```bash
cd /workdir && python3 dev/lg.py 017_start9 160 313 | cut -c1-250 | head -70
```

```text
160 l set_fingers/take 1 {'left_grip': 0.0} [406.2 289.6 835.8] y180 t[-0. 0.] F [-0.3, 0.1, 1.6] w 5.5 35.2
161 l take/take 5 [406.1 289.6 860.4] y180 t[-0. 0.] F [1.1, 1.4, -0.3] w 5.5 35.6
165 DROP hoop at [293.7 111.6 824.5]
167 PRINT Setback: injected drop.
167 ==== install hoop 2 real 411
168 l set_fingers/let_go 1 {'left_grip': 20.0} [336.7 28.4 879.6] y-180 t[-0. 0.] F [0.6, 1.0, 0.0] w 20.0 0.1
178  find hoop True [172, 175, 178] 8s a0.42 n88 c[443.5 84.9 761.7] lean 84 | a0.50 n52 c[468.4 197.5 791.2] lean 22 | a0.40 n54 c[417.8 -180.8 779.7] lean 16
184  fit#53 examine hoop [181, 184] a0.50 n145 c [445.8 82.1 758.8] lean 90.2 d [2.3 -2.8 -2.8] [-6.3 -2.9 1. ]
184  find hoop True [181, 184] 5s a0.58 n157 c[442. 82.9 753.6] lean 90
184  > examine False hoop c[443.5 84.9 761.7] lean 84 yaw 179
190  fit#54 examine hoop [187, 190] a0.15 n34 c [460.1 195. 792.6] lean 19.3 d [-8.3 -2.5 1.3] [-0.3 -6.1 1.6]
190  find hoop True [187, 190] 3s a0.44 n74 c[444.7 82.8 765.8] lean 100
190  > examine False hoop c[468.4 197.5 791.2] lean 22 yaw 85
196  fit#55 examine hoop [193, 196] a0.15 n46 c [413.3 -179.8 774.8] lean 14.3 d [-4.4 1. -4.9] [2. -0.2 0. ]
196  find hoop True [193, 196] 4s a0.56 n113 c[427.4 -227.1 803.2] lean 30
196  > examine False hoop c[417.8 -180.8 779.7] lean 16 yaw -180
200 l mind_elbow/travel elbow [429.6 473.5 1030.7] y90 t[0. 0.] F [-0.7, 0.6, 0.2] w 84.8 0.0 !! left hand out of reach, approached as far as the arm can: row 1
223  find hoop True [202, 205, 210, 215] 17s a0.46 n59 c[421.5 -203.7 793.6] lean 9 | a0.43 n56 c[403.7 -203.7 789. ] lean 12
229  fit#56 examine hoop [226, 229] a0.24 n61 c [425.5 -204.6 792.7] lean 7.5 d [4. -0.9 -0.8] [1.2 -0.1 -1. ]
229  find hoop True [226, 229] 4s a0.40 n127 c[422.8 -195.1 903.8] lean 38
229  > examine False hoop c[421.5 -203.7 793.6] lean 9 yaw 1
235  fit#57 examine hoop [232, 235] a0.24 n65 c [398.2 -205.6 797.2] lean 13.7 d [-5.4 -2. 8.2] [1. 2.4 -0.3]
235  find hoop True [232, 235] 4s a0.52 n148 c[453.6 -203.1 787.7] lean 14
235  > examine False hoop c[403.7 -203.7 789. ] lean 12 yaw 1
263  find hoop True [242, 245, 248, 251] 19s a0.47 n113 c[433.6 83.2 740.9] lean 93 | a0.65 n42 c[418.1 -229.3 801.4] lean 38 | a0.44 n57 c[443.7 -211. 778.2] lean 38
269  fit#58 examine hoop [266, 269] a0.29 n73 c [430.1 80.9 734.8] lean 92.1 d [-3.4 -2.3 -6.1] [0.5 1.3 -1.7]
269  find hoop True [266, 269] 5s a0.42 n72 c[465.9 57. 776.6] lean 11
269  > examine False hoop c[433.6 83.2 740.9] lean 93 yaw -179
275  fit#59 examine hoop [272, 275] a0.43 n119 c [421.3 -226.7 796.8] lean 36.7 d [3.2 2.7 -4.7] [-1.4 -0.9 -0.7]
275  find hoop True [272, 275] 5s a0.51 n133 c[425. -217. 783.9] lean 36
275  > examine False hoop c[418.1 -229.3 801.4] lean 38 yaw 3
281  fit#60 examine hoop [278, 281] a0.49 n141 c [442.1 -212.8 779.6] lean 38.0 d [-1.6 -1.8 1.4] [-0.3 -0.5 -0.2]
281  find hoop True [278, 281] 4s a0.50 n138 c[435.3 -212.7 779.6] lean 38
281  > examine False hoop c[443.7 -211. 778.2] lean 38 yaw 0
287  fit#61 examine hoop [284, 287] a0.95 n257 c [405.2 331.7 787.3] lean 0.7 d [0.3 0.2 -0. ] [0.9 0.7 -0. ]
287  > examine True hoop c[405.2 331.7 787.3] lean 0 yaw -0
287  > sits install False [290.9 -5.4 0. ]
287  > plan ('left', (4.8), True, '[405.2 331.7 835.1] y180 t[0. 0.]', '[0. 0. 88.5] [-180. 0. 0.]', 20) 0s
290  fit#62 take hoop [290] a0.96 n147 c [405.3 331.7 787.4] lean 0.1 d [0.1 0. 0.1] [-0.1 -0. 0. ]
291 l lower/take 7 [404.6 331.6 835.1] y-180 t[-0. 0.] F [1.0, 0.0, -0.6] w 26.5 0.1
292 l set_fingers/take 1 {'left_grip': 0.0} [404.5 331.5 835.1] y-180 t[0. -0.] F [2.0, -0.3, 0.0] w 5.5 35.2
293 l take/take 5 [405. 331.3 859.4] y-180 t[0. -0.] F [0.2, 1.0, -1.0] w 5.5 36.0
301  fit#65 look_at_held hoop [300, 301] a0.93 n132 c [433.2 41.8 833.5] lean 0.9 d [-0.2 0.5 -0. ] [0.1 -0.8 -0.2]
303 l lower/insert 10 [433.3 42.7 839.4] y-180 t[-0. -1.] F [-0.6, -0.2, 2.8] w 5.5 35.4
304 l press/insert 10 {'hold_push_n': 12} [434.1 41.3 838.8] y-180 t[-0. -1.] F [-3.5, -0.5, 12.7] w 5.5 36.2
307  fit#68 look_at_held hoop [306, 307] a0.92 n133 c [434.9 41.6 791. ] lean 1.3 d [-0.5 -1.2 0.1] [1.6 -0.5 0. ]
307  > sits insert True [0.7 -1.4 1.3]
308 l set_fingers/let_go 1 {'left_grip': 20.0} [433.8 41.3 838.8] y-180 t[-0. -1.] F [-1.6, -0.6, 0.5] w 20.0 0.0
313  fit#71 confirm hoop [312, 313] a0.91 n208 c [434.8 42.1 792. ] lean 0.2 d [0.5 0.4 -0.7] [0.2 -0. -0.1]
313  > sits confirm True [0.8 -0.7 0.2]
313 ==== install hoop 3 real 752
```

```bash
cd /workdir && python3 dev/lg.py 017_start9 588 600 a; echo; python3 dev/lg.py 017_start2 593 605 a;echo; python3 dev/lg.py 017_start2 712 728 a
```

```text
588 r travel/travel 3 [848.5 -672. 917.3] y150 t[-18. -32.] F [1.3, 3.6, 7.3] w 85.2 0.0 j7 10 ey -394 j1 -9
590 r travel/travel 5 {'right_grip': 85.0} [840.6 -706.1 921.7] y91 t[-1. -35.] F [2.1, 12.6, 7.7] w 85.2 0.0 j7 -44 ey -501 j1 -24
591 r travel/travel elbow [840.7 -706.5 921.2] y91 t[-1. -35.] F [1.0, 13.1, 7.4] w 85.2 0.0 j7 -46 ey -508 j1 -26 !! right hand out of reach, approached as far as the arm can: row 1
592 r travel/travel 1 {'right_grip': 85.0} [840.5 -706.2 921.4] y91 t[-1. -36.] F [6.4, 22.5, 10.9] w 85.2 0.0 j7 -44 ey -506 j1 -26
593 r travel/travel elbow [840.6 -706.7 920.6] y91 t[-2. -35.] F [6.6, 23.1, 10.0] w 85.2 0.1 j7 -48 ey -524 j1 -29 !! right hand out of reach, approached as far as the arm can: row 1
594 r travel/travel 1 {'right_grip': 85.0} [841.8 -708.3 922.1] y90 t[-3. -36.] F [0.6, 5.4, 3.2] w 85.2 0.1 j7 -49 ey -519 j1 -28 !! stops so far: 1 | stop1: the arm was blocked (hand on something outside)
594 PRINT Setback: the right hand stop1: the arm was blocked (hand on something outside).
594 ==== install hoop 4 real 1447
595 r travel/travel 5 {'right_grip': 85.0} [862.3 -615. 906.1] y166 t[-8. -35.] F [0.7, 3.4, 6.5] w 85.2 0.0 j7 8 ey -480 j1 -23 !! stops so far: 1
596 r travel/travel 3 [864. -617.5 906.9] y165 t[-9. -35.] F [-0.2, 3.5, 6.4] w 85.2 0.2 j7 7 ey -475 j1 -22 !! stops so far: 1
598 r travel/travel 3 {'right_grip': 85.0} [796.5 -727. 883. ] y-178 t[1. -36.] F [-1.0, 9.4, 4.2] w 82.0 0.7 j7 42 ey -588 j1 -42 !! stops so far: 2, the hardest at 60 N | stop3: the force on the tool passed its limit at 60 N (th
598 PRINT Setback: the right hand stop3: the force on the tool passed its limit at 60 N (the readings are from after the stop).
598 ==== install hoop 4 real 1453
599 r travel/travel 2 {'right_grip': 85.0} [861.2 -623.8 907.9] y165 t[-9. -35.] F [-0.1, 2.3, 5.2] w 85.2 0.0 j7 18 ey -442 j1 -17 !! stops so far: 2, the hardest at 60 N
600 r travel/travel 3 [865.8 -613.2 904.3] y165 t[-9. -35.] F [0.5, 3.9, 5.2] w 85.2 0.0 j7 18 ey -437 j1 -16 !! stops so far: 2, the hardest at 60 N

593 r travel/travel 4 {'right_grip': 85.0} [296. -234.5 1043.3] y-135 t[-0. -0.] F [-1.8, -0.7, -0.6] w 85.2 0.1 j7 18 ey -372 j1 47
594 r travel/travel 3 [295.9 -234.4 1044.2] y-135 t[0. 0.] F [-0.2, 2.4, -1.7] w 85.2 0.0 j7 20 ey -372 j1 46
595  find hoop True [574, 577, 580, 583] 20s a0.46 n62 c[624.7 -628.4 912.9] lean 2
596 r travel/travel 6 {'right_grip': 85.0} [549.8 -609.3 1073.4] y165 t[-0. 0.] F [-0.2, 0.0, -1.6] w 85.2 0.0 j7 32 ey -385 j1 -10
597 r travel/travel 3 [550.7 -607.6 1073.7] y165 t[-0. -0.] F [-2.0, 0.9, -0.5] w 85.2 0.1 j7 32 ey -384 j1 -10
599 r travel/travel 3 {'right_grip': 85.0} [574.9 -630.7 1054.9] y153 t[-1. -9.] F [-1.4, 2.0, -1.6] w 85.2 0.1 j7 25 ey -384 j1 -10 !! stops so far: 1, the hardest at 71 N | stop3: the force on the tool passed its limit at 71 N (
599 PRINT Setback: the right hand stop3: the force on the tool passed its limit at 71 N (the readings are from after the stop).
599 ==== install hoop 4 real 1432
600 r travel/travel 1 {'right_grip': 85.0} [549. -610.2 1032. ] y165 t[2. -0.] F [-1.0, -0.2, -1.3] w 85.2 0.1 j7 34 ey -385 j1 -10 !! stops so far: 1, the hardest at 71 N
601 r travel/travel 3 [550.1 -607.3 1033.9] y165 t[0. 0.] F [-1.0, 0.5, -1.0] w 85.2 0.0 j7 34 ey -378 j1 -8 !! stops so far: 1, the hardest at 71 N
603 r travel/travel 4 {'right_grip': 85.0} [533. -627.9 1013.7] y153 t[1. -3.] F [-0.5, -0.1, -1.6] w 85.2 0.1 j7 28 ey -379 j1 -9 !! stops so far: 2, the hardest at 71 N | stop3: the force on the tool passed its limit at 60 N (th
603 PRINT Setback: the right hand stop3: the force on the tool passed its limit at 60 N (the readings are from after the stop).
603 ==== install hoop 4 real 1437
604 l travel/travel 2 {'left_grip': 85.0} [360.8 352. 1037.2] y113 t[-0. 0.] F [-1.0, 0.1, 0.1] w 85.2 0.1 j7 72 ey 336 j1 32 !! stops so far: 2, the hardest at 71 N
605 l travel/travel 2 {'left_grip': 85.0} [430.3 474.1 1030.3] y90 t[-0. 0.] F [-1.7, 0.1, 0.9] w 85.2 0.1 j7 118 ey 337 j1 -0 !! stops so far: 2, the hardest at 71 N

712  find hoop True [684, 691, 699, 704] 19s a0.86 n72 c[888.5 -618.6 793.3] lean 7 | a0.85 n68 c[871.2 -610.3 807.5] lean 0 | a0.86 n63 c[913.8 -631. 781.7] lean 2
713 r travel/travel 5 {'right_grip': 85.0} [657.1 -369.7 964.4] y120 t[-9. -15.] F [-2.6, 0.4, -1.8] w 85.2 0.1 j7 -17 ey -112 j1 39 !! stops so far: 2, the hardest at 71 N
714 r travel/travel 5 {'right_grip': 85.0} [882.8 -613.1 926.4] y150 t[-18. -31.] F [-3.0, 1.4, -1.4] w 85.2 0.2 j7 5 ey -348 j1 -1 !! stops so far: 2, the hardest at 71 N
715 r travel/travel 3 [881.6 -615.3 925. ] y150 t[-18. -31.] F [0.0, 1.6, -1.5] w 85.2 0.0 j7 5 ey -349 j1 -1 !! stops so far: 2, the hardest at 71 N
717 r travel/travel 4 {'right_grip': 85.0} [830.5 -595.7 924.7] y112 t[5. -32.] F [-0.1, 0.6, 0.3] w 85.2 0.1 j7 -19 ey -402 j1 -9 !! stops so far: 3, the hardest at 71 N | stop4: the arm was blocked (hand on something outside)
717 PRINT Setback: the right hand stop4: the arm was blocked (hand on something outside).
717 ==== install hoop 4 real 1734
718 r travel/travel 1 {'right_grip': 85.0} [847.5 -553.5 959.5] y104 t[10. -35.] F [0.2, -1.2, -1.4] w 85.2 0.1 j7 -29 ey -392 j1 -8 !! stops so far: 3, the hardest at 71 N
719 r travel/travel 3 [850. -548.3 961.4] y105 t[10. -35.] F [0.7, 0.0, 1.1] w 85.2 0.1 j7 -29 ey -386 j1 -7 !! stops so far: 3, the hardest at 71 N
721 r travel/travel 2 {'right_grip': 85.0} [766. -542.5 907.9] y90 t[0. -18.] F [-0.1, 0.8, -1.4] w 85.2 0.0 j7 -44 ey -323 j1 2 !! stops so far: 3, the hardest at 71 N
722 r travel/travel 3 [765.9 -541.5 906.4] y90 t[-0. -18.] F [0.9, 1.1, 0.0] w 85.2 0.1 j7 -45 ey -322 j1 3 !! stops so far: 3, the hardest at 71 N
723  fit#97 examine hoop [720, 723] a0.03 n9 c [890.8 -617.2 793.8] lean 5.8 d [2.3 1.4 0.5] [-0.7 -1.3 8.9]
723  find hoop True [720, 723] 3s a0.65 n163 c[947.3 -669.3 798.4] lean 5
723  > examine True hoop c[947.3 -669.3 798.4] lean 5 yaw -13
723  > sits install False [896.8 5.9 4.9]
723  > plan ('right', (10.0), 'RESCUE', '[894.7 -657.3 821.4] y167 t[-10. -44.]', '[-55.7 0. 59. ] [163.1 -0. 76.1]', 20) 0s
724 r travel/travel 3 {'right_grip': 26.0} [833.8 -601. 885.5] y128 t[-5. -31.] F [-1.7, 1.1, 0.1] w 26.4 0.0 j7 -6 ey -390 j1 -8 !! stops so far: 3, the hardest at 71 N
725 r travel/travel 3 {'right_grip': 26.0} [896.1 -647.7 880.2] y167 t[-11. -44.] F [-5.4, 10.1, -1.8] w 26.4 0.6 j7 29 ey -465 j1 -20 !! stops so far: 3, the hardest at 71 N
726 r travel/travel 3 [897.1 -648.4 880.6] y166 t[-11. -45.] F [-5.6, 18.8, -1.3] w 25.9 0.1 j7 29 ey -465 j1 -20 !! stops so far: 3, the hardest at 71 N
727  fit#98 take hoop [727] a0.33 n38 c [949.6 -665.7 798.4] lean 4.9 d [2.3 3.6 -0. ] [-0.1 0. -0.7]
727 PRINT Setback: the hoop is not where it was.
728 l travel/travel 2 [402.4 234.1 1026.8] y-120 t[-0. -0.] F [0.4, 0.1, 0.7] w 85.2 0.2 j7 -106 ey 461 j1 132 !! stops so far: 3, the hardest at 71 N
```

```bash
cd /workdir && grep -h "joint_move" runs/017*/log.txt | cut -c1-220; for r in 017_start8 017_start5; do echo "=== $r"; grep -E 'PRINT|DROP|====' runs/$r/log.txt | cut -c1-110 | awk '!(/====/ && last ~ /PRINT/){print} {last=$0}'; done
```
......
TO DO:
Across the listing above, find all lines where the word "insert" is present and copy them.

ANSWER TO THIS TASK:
303 l lower/insert 10 [433.3 42.7 839.4] y-180 t[-0. -1.] F [-0.6, -0.2, 2.8] w 5.5 35.4
304 l press/insert 10 {'hold_push_n': 12} [434.1 41.3 838.8] y-180 t[-0. -1.] F [-3.5, -0.5, 12.7] w 5.5 36.2
307  > sits insert True [0.7 -1.4 1.3]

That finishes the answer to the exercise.